Maybe it's inherited? Now if she could get her father to make a real doll house from her drawings! Just don't let her go crazy with the rain gutter object......

Don
Don wrote:
At the risk of offending anyone's CAD sensibilities, I have found that the computer has not made for better design students. Better graphics and presentations maybe, but not better conceptual thinking.
I'm going totally off-subject here but it's Sunday so it's allowed: the lack of conceptual thinking quality or quantity never had anything to do with the illustration quality or quantity, be it rendered or photoshopped or pencil or gouache. And the problem with pupils (and first of all teachers, because pupils follow their teachers' rewards) focusing on illustration instead of thinking has been around since the times of the École des Beaux Arts.

Let alone studying. Engineering students study, medicine students study, architecture students
  • 'draw' (and in the US also 'model' with cardboard and stuff!) and 'think'. No wonder we get the crappy architecture and cities we get.

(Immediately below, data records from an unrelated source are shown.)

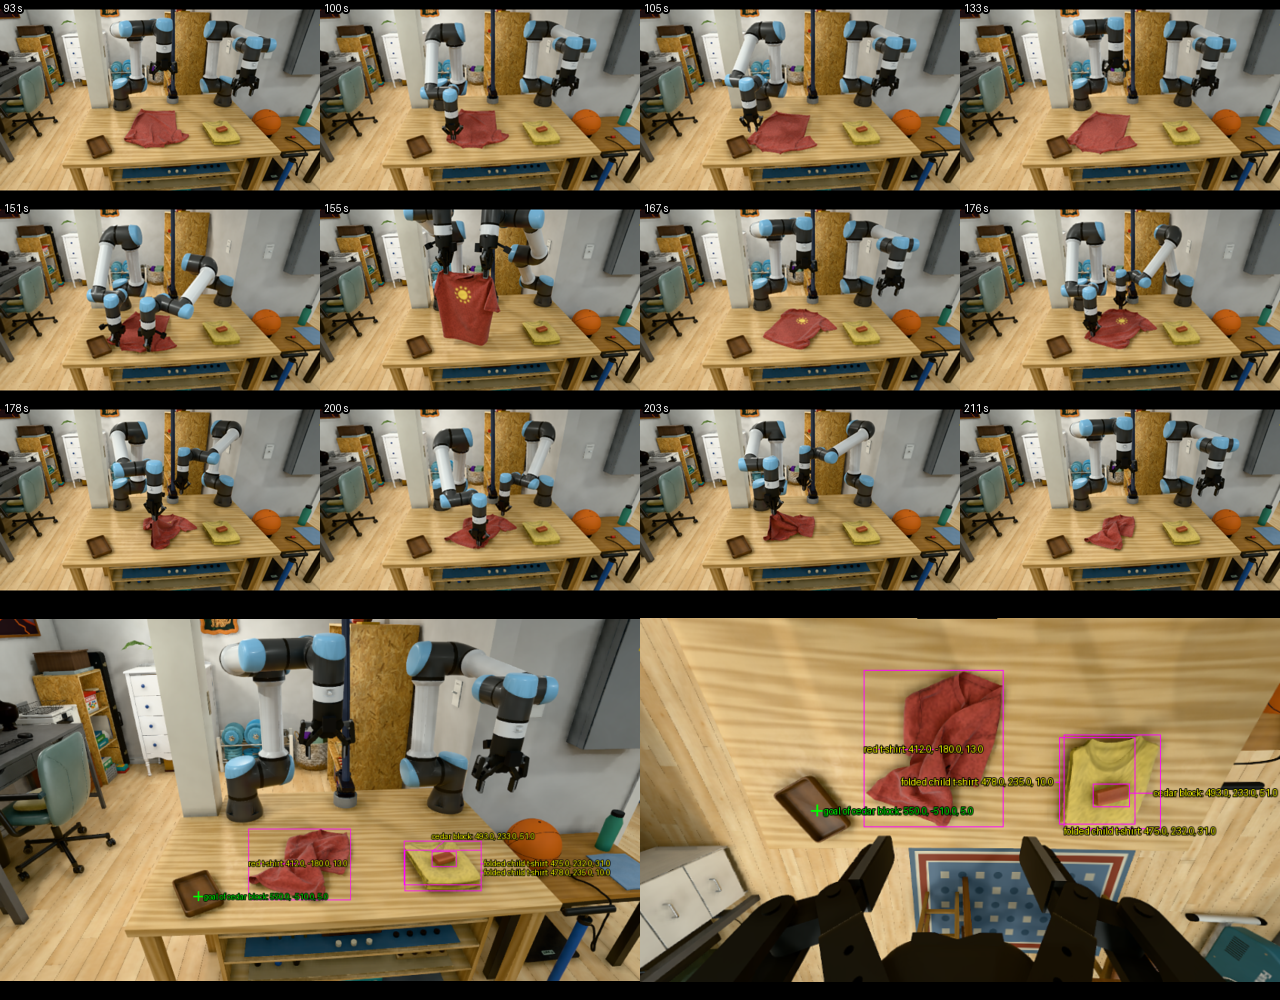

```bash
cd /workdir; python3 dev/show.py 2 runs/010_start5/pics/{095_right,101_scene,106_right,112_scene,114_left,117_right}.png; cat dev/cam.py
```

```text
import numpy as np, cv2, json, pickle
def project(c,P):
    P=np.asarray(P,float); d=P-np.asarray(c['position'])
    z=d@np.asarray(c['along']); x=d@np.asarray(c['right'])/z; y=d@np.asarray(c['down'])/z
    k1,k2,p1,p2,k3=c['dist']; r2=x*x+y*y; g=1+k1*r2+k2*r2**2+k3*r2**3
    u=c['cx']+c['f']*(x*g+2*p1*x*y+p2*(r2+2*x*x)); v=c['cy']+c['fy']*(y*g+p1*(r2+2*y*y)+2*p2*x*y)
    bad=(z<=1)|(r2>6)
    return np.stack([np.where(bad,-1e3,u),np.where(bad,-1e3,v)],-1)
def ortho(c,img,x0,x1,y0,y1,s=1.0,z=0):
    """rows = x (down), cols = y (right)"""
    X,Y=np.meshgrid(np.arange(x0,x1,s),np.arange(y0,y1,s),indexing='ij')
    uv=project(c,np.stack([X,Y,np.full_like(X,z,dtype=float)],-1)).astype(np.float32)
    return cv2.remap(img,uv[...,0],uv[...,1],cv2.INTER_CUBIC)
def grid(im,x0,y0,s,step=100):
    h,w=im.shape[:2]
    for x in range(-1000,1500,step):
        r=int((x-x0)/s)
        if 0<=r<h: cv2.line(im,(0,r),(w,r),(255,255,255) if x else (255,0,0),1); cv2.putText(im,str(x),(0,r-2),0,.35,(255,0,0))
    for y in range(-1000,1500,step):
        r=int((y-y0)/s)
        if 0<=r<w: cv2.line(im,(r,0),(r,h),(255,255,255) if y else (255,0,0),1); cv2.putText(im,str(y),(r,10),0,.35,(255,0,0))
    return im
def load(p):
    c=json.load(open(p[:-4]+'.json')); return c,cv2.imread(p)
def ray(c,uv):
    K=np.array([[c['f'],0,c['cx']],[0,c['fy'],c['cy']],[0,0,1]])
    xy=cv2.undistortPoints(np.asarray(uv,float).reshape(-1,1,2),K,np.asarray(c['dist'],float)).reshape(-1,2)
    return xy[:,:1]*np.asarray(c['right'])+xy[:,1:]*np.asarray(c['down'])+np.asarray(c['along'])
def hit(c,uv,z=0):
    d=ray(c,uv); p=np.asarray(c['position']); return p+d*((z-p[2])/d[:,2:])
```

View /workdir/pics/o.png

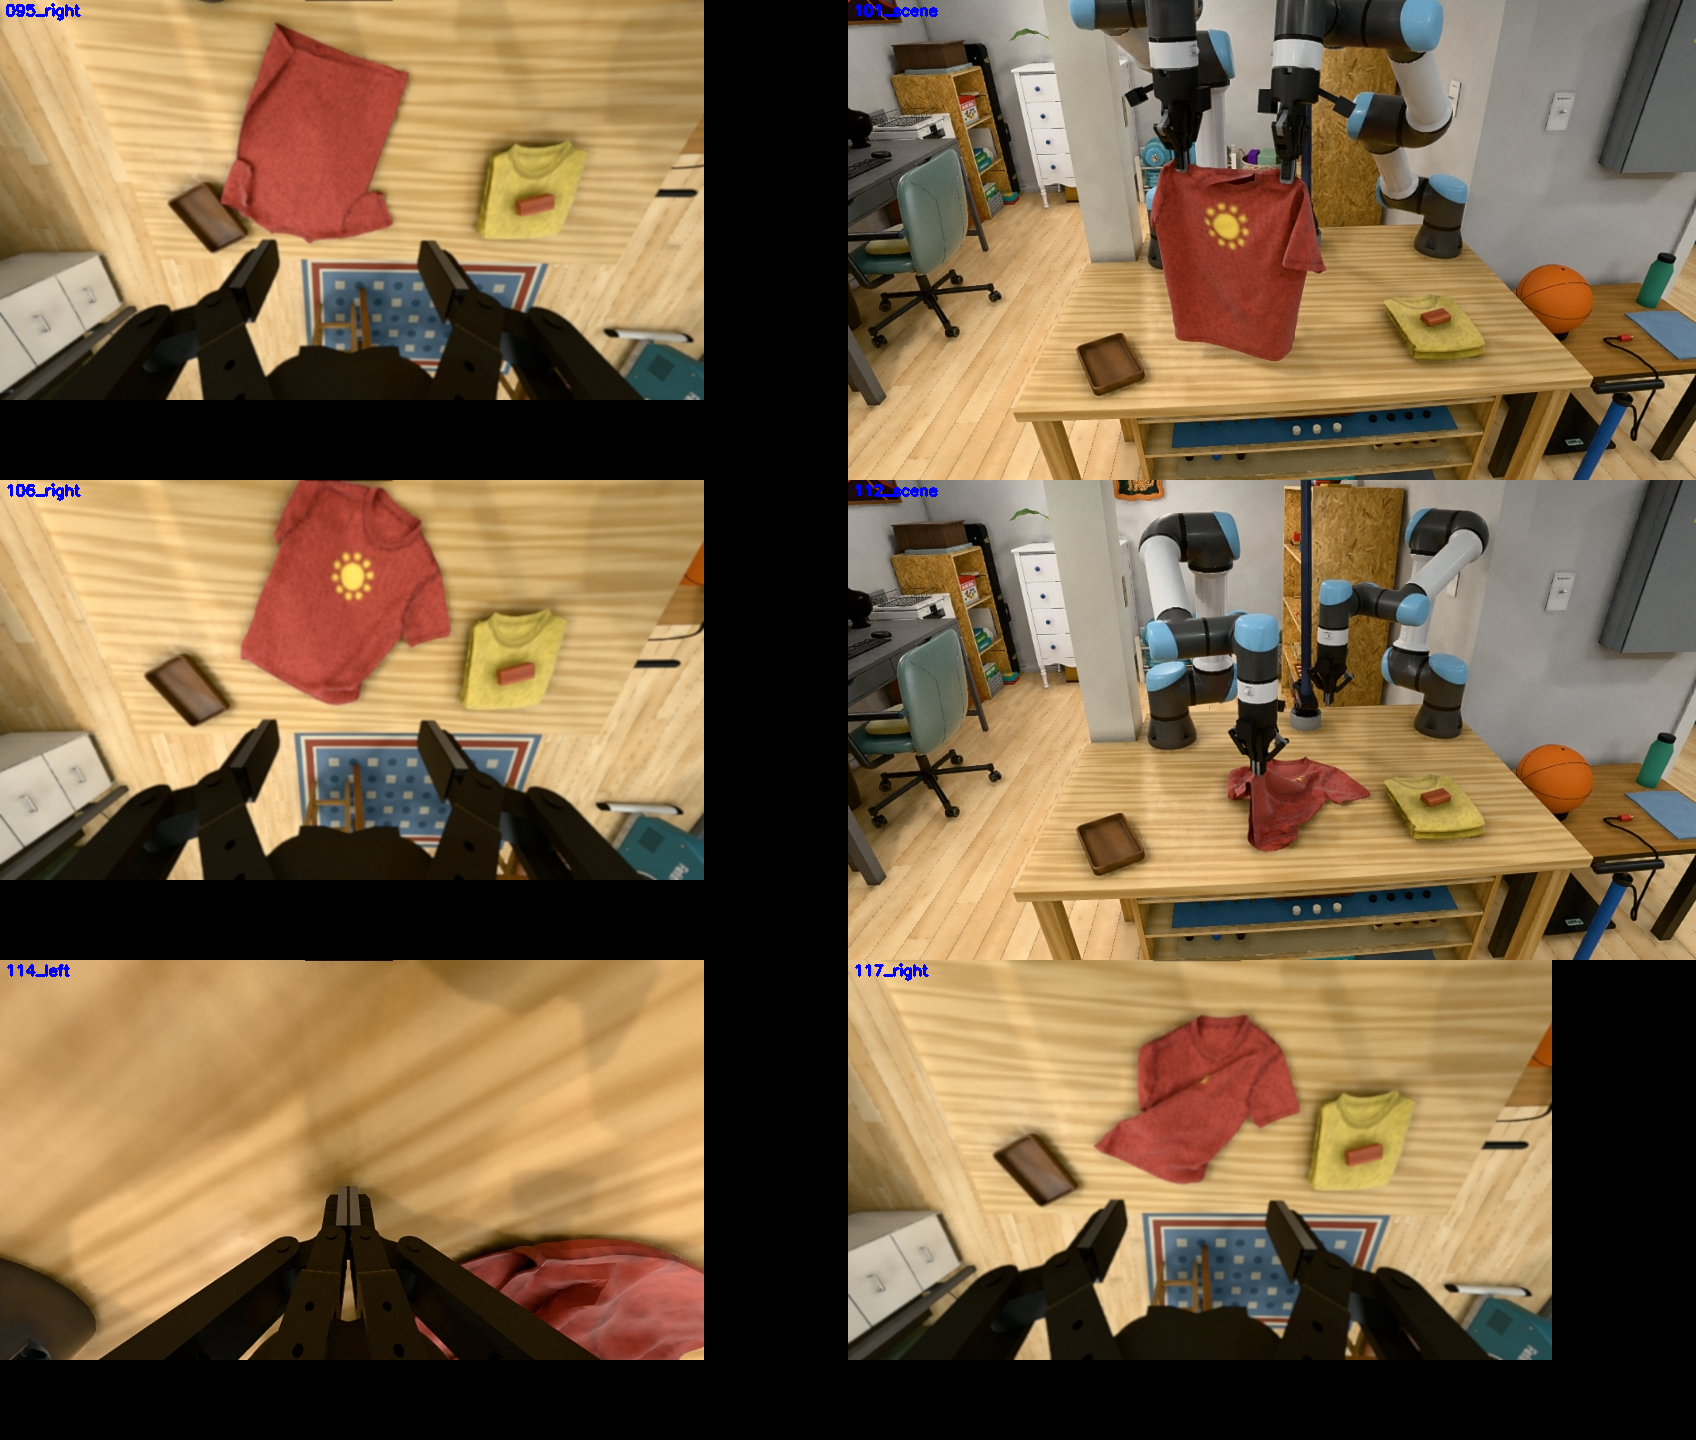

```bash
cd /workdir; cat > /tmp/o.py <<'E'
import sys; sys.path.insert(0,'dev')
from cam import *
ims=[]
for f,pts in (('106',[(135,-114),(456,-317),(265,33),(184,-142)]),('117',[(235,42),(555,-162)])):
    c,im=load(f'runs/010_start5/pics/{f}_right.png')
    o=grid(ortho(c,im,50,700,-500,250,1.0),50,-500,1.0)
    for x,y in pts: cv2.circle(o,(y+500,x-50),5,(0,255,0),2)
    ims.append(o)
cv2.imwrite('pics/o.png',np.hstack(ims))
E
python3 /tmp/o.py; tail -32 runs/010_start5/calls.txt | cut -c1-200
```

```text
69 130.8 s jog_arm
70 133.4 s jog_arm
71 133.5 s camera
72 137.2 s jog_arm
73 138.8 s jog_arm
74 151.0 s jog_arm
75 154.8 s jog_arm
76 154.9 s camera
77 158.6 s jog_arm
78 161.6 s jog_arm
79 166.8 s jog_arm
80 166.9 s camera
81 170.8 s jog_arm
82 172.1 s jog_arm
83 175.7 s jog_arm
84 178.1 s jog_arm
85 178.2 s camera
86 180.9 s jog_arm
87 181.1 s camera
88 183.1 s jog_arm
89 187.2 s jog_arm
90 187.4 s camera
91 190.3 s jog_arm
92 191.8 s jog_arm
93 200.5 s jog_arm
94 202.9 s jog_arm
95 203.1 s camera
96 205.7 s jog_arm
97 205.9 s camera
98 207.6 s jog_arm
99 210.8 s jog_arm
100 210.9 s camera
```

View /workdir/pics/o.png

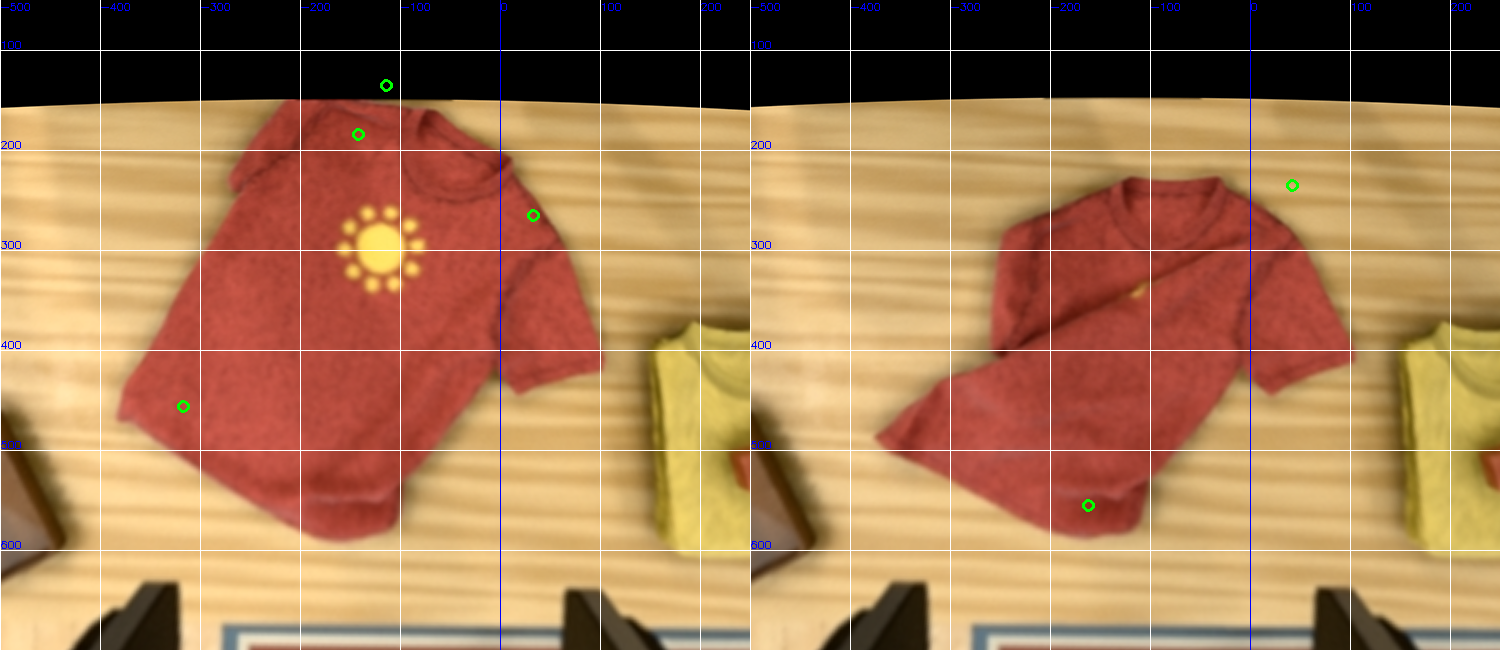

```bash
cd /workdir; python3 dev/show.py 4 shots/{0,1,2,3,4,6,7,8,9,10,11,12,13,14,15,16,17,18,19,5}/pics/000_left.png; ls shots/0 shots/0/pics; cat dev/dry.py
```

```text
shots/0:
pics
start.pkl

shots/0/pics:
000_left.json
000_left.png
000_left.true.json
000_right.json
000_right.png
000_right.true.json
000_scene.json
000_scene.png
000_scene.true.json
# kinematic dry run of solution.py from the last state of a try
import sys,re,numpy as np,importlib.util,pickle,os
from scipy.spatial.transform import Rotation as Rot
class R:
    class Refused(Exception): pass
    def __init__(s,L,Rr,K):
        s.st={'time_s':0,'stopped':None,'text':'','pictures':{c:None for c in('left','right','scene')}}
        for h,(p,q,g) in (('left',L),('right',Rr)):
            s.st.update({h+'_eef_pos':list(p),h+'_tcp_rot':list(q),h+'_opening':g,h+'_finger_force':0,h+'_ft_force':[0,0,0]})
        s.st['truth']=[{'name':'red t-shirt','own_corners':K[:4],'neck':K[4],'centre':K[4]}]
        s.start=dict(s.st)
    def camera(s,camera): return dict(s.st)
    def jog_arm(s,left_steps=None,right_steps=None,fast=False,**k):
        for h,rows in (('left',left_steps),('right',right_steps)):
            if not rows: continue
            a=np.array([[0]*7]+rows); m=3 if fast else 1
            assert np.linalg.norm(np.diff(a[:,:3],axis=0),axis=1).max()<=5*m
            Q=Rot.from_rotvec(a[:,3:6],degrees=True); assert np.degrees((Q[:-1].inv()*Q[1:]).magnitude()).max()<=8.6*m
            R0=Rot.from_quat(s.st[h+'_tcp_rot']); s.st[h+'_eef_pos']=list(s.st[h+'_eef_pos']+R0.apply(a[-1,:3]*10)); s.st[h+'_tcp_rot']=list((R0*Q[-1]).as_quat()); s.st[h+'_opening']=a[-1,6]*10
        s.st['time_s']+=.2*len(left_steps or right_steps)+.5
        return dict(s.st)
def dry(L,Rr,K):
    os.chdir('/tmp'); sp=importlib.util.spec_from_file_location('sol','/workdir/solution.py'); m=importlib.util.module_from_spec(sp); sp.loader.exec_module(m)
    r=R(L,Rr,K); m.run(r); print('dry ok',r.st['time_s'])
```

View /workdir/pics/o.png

    Well used, the computer increases productivity. If one is producing cr*p, one now has the power to produce a lot more cr*p. It is not the computer that should be blamed though.

  • an exception made here for the lucky ones studying in some schools in Germany, Holland and Switzerland, Scandinavia, a few in the UK and Commonwealth, and I don't know but would guess Japan.
  • Anonymous
    Not applicable
    Ignacio wrote:
    Well used, the computer increases productivity. If one is producing cr*p, one now has the power to produce a lot more cr*p. It is not the computer that should be blamed though.
    .

    I agree completely! The context to which I was speaking was in architectural schools where students are too often tempted to use computer design/graphics as a substitute for hard work and creative thought. A large format, full color inkjet formZ, Photoshop wonder can fool most students and unfortunately a lot of professors. I know I have become so infatuated with a cad model that I have lost sight of essential concepts.

    Remember when "clip art" first became popular? At first, it seemed like any five year old could be a graphic designer. Now, bad clip art looks just like what it is....... an assemblage of unrelated forms.

    My complaint is not with computers, rather it is how we use them and maybe more significantly what we expect them to do for us. A topic with much to think about!